Gauge-Averaging Functionals for Euclidean Maxwell Theory in the Presence of Boundaries

TL;DR

This paper analyzes the one-loop quantum amplitudes of Euclidean electromagnetism with boundary conditions on a 3-sphere, using zeta-function regularization to understand different gauge-fixing choices in bounded quantum field theories.

Contribution

It provides a detailed calculation of zeta values for various gauge-averaging functionals in Euclidean Maxwell theory with boundaries, enhancing understanding of gauge quantization methods.

Findings

Explicit expressions for contributions to zeta values from physical and gauge modes

Comparison of different gauge-averaging functionals

Insights into boundary effects on gauge field quantization

Abstract

This paper studies the one-loop expansion of the amplitudes of electromagnetism about flat Euclidean backgrounds bounded by a 3-sphere, recently considered in perturbative quantum cosmology, by using zeta-function regularization.
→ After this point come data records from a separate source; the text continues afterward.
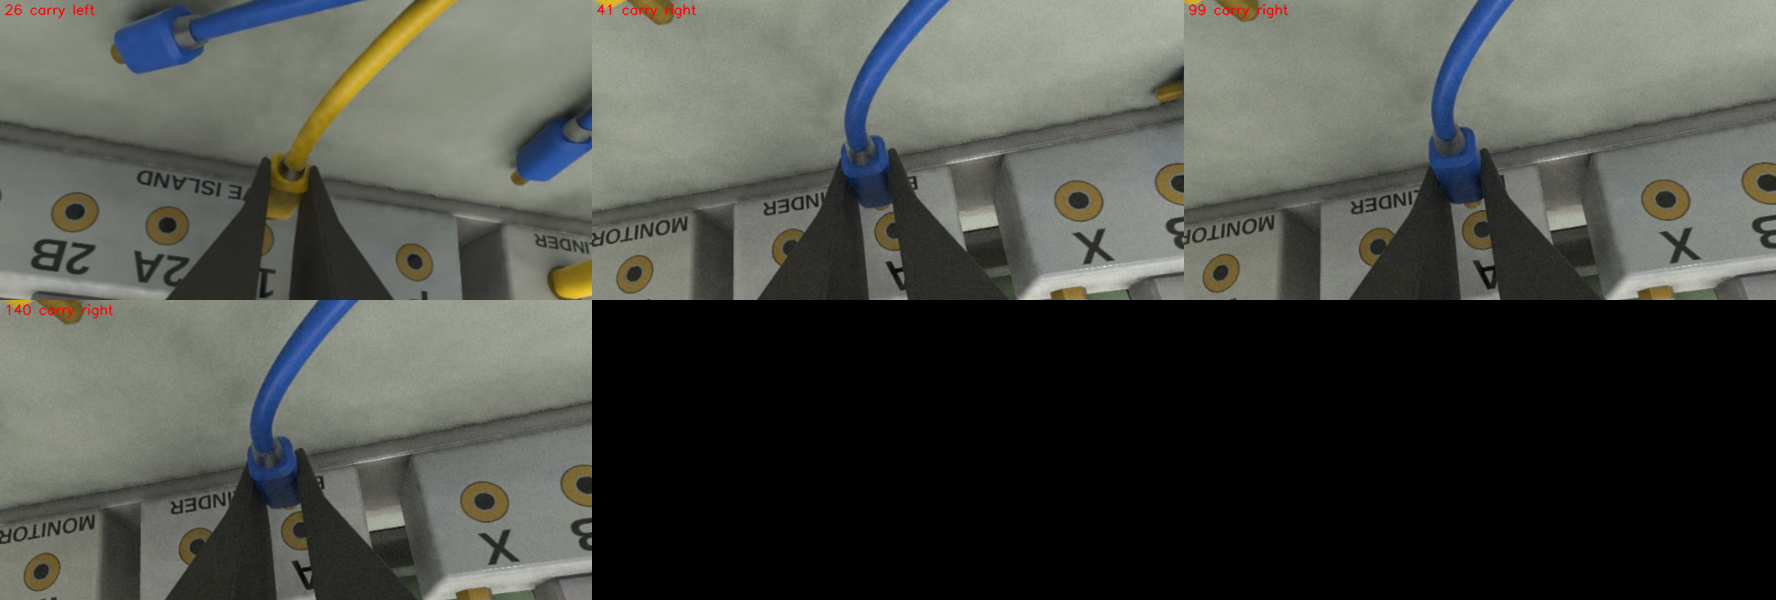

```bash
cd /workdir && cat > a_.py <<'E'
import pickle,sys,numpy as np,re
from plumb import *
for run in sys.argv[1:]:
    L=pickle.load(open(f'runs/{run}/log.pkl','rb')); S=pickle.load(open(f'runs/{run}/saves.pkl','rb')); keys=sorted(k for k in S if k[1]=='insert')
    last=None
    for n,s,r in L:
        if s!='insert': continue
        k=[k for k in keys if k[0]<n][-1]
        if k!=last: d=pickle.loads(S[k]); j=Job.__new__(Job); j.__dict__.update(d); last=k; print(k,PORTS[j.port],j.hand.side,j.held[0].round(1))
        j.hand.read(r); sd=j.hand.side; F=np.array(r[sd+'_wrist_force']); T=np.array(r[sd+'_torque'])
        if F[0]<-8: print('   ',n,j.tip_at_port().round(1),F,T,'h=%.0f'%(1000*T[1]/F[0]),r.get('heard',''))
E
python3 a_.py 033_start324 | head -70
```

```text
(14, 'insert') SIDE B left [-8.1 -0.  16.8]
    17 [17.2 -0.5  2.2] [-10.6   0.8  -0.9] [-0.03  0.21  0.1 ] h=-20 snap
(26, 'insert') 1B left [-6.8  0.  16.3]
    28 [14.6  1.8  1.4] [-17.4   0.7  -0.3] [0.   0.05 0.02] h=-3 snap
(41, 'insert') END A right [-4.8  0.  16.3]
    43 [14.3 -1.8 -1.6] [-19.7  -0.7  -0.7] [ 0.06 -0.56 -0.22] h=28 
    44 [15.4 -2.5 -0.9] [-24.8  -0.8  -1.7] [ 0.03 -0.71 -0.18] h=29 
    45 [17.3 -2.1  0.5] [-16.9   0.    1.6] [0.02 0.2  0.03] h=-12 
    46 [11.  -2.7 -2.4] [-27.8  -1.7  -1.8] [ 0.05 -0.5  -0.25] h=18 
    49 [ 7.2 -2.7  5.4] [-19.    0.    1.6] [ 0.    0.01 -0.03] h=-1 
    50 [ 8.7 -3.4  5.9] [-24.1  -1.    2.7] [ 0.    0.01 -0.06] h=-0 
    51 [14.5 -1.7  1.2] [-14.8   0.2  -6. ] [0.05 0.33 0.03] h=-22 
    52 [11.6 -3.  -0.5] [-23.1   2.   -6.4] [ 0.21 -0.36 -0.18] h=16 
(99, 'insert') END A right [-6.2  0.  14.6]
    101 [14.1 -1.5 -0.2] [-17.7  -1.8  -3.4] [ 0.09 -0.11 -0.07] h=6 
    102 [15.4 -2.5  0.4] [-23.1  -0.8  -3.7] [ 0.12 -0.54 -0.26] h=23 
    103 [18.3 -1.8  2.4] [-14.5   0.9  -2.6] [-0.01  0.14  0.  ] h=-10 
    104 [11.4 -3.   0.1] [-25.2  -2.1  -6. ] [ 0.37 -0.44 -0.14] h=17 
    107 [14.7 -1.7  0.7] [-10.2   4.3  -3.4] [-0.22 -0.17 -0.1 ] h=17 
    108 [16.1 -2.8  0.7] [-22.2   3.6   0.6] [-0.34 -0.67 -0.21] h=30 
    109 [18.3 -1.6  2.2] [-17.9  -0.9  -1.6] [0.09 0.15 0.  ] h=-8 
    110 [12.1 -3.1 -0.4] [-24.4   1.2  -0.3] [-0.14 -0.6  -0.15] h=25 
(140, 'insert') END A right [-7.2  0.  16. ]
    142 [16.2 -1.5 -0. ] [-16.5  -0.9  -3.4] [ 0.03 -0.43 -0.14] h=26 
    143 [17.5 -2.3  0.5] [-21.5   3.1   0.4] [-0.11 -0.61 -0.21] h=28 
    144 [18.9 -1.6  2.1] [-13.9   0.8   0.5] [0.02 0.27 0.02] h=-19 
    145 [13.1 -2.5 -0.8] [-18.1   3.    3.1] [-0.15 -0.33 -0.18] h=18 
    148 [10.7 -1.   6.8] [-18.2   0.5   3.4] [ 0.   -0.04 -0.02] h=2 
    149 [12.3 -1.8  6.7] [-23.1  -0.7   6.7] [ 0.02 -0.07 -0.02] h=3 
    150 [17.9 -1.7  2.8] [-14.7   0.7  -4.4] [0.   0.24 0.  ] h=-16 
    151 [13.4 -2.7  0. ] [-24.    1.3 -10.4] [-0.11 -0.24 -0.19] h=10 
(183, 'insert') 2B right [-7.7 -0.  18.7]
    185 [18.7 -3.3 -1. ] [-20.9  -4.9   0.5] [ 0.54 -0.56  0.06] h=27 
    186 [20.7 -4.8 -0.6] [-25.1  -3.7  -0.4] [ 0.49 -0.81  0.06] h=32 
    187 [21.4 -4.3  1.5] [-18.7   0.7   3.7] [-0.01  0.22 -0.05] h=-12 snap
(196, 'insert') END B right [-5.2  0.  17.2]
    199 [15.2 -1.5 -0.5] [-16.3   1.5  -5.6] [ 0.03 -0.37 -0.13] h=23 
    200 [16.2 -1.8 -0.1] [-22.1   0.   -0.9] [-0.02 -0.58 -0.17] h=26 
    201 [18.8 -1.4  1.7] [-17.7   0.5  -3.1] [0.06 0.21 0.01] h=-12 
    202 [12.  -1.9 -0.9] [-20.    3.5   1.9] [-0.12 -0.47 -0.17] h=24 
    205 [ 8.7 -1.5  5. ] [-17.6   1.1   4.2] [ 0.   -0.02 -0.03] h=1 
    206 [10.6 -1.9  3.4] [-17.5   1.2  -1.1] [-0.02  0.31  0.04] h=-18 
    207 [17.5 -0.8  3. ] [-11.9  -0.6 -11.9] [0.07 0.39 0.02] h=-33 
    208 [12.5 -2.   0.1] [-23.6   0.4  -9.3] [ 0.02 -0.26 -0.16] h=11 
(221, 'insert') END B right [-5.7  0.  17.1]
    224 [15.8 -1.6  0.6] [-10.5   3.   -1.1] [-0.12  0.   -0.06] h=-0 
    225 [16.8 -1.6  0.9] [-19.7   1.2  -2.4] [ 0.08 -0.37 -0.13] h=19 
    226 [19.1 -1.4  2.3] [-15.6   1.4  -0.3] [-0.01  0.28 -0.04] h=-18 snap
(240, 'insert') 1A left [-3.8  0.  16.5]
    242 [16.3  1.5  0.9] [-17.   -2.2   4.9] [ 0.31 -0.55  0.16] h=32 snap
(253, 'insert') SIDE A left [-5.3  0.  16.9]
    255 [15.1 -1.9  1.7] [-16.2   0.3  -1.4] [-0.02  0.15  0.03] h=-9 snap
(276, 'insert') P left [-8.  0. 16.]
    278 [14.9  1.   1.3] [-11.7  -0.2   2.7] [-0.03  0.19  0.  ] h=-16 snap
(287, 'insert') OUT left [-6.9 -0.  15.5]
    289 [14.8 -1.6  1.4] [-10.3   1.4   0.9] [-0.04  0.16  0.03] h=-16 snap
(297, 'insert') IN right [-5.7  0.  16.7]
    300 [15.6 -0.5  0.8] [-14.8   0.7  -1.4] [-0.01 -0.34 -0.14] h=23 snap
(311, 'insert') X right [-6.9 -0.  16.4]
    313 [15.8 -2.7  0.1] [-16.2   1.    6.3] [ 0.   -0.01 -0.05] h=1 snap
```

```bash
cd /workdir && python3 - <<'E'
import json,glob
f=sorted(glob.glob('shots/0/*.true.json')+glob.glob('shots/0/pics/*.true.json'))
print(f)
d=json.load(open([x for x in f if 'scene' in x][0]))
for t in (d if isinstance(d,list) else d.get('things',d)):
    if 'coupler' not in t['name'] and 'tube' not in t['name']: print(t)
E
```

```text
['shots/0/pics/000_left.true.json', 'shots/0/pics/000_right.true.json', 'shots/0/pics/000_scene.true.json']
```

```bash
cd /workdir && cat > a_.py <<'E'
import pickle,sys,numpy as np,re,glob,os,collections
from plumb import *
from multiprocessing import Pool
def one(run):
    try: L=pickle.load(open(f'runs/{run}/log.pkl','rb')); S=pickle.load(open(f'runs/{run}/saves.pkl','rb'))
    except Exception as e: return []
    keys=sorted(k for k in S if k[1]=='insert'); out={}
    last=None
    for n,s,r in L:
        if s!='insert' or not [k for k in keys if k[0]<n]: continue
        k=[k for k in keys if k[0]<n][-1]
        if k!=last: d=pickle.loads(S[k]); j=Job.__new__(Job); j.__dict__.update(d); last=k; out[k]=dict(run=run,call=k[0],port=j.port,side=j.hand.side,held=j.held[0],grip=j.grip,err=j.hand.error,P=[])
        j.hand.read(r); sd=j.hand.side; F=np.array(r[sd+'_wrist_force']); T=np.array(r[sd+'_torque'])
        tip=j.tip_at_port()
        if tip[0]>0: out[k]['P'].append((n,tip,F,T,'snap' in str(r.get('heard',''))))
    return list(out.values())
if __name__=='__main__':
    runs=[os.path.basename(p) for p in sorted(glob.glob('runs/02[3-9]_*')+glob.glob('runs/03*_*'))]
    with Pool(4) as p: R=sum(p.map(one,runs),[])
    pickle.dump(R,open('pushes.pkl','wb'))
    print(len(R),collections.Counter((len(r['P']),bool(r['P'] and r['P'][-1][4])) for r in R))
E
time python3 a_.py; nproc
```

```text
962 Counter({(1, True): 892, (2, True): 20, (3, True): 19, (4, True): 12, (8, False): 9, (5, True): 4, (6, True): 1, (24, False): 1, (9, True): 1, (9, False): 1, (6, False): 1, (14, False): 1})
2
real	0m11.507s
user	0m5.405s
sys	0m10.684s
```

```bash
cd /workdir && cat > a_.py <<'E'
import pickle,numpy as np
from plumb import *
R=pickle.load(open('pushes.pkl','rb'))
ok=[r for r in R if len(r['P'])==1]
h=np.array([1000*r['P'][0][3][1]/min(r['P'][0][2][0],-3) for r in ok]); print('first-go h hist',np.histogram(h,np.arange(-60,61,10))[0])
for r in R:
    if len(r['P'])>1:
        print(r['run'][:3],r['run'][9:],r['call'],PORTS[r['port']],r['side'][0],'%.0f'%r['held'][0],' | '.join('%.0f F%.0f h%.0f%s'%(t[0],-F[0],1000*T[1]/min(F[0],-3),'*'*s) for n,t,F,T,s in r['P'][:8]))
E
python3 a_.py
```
For a specific choice of gauge-averaging functional, the contributions to the full zeta value owed to physical degrees of freedom, decoupled gauge mode, coupled gauge modes and Faddeev-Popov ghost field are derived in detail, and alternative choices for such a functional are also studied. This analysis enables one to get a better understanding of different quantization techniques for gauge fields and gravitation in the presence of boundaries.